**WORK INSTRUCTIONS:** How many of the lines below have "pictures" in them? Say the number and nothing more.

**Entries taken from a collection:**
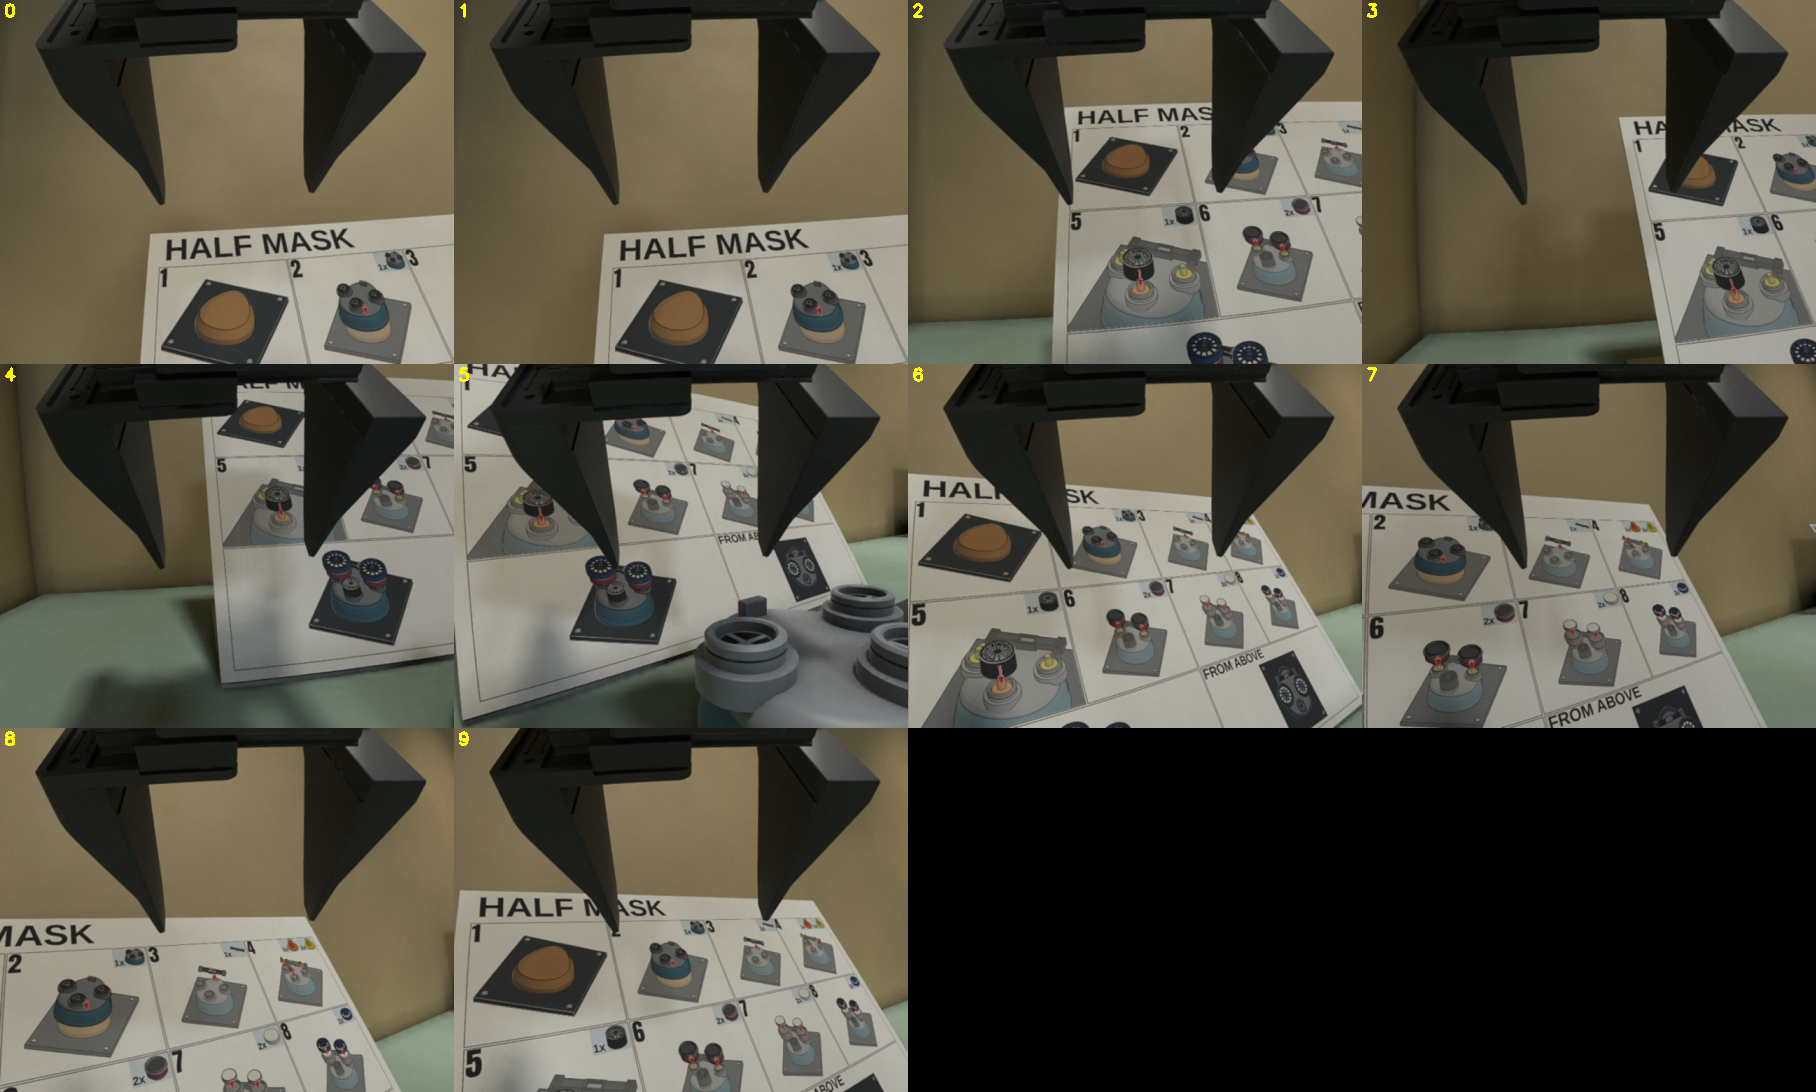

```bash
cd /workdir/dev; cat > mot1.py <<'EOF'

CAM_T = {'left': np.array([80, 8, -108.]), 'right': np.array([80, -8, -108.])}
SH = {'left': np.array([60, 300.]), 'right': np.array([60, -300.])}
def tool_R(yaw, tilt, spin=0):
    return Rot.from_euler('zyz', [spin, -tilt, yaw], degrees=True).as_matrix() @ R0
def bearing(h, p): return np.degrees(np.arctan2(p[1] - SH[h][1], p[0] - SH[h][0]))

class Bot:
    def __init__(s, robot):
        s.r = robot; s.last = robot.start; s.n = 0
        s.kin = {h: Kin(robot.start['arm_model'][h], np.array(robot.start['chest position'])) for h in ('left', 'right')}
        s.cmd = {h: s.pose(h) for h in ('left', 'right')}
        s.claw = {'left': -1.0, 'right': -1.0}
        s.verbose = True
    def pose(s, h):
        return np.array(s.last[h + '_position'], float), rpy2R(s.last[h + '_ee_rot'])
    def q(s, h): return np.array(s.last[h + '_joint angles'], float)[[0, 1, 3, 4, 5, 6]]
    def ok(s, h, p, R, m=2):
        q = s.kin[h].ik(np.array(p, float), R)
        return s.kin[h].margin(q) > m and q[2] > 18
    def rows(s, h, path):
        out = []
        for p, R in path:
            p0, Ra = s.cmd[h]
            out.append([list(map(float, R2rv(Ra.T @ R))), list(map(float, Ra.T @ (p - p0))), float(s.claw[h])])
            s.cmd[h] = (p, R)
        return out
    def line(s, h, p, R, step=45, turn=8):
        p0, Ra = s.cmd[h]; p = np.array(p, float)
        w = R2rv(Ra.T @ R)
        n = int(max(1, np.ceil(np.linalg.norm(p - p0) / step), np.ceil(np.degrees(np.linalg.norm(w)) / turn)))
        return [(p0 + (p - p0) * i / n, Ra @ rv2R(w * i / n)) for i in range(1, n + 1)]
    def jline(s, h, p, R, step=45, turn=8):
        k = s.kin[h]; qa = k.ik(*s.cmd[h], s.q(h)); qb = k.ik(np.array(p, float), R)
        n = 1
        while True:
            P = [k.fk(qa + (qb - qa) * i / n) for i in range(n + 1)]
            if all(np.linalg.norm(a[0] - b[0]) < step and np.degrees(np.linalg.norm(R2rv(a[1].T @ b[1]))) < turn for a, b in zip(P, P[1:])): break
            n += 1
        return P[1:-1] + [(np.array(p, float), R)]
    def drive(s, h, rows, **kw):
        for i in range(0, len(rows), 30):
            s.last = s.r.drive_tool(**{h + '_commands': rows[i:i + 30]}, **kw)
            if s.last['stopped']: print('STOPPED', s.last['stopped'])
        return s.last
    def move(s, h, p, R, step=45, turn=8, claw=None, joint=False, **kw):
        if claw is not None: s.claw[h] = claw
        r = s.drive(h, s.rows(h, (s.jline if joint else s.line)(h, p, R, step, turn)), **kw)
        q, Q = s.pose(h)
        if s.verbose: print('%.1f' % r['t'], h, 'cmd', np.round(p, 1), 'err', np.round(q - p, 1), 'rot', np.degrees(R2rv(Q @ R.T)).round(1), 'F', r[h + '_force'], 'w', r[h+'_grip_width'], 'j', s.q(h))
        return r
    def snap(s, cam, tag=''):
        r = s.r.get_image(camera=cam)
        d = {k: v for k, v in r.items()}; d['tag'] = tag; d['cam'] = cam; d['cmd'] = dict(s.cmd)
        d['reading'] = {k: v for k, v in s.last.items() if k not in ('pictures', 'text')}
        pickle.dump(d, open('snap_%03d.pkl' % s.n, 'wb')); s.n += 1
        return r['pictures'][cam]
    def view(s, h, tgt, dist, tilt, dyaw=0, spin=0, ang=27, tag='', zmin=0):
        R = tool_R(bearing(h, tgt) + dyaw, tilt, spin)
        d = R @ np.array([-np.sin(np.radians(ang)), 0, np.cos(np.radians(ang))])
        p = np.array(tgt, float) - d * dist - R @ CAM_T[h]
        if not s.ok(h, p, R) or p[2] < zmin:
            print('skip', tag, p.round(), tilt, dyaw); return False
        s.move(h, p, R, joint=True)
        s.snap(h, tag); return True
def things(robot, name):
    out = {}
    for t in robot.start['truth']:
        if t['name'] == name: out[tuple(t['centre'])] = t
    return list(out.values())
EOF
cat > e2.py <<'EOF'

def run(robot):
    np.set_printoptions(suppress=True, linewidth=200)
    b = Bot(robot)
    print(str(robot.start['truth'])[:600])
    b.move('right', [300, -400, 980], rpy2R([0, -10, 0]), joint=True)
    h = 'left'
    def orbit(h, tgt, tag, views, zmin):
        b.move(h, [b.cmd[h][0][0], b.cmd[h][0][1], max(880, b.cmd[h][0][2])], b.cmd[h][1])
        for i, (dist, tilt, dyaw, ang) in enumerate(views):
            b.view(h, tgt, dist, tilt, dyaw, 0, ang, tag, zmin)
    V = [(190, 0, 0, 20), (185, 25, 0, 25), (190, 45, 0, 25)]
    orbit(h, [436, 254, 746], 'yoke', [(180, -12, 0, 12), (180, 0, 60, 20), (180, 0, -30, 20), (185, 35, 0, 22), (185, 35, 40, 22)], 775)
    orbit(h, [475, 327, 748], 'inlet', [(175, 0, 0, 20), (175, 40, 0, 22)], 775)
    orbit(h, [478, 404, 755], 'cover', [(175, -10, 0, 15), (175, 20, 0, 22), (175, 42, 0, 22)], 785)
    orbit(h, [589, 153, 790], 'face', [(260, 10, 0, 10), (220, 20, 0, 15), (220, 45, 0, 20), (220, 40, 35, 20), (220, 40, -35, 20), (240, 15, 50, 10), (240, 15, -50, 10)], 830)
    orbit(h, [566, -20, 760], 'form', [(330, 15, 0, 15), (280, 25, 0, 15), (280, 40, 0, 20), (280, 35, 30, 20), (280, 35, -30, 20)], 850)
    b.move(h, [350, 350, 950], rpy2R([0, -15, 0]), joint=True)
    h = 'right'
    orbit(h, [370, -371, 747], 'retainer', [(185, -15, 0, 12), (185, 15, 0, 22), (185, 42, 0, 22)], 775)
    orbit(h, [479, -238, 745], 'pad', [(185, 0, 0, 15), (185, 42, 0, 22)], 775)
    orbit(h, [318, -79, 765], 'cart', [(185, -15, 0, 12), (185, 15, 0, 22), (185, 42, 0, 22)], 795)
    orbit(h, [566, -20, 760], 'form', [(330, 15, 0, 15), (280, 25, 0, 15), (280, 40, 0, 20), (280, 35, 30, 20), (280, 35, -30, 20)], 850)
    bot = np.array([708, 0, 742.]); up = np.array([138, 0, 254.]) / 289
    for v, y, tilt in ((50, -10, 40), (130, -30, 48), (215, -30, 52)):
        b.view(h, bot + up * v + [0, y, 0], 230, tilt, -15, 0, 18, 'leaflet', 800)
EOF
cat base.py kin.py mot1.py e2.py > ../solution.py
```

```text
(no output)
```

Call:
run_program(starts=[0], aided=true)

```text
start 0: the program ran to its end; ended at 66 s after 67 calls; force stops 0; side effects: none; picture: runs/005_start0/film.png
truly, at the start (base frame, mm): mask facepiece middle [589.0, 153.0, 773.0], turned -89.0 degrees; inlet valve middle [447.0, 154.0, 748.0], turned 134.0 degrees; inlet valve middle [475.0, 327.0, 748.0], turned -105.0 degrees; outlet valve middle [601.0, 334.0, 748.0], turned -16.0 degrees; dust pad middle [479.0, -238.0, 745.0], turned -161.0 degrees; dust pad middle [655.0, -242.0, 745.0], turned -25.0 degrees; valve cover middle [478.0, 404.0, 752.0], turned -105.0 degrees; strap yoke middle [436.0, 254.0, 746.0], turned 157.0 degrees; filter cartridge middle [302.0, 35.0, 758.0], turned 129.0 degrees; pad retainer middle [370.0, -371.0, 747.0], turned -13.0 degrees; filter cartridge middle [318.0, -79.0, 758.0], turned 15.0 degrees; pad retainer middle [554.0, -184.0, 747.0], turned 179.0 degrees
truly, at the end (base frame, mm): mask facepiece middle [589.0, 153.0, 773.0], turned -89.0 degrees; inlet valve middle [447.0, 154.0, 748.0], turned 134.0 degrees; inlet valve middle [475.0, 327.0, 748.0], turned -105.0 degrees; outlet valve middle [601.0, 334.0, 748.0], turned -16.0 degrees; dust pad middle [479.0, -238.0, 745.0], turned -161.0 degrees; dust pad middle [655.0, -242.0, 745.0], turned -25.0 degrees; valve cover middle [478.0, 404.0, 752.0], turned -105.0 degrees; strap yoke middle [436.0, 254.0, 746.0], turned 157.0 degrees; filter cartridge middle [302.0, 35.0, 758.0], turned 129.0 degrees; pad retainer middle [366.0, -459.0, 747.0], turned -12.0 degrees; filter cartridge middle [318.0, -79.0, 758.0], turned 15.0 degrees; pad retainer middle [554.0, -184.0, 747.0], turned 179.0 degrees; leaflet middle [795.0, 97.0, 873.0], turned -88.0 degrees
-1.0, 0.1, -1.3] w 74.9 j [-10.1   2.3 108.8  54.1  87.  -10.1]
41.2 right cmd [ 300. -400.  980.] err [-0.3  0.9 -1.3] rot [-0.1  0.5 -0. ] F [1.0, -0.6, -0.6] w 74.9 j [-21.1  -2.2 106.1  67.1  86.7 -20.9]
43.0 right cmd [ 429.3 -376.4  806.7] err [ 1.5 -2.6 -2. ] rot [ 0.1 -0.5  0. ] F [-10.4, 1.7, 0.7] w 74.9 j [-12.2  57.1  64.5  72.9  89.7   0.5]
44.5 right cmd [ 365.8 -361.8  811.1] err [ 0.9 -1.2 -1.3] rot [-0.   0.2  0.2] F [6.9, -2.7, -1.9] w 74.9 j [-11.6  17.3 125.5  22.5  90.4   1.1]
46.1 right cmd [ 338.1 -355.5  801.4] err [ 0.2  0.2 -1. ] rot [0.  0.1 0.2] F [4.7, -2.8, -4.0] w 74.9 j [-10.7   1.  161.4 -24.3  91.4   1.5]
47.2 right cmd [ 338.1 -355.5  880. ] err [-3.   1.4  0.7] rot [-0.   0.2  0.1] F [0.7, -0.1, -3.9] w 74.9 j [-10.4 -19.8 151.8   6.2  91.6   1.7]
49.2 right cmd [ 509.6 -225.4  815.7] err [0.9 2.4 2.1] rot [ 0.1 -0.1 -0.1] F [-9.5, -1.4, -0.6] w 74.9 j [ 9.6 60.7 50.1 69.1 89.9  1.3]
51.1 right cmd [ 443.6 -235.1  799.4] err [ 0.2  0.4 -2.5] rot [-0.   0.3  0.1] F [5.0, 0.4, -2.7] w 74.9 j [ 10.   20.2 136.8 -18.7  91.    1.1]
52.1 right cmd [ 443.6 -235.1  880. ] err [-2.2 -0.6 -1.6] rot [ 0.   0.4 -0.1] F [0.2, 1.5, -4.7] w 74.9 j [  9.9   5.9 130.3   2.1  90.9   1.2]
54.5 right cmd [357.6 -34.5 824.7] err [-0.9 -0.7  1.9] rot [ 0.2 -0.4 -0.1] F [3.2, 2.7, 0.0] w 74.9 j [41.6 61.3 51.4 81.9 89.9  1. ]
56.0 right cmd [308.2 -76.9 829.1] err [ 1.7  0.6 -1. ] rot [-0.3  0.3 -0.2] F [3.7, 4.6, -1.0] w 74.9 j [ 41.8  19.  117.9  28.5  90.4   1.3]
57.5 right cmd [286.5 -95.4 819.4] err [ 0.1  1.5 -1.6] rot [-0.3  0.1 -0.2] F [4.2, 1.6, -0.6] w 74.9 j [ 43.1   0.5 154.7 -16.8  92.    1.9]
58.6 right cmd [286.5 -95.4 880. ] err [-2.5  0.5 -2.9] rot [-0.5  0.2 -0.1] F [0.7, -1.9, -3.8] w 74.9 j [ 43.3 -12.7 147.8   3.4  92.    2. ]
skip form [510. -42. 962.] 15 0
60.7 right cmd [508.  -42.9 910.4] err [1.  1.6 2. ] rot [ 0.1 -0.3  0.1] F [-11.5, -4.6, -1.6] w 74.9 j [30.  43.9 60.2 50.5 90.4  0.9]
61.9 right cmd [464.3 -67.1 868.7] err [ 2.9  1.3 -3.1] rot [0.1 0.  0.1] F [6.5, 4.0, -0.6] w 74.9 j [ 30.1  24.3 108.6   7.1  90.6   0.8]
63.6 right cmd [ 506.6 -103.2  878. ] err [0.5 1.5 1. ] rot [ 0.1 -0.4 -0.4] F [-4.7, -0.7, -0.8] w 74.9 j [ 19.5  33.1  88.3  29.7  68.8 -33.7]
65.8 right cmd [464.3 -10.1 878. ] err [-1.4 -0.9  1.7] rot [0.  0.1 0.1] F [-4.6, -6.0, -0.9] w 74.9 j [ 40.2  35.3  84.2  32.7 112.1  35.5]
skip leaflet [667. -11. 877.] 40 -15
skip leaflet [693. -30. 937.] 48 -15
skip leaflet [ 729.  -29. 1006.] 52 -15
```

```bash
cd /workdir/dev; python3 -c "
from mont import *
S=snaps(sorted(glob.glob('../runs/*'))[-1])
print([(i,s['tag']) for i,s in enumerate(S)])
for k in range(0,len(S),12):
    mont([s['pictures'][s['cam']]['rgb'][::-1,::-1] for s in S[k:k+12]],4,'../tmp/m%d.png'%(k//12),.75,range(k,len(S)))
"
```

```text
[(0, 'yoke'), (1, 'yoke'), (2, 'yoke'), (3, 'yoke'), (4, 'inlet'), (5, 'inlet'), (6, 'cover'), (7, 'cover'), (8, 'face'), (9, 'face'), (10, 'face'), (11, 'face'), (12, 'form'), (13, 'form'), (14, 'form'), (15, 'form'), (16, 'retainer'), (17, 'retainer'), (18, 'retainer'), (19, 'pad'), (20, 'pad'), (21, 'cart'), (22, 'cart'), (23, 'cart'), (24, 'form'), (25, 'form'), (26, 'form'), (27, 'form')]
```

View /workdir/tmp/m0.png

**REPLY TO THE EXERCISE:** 3